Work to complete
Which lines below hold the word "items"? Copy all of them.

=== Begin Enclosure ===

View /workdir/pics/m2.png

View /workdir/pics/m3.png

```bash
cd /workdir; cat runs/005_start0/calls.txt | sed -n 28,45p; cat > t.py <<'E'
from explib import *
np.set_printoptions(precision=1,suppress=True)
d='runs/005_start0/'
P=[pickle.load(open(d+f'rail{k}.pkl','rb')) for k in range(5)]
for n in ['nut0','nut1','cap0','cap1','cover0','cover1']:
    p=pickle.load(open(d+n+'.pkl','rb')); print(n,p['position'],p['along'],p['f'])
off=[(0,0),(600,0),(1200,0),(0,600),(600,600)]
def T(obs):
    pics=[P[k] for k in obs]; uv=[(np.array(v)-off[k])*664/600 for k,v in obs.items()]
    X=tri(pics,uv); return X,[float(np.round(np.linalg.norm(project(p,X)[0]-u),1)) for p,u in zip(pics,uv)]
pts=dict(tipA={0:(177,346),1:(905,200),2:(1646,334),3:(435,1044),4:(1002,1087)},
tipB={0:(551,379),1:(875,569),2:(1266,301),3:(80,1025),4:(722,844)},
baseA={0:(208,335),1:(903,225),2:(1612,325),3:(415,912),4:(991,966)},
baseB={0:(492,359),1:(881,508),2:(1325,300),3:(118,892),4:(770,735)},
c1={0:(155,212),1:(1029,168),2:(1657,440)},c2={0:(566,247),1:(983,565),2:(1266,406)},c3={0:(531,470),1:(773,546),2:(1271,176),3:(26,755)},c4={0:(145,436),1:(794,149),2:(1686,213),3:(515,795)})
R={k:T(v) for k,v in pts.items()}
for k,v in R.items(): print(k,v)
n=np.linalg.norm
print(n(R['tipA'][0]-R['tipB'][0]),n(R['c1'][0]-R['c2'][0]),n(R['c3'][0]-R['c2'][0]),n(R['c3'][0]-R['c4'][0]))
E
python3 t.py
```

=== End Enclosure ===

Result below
    pics=[P[k] for k in obs]; uv=[(np.array(v)-off[k])*664/600 for k,v in obs.items()]
R={k:T(v) for k,v in pts.items()}
for k,v in R.items(): print(k,v)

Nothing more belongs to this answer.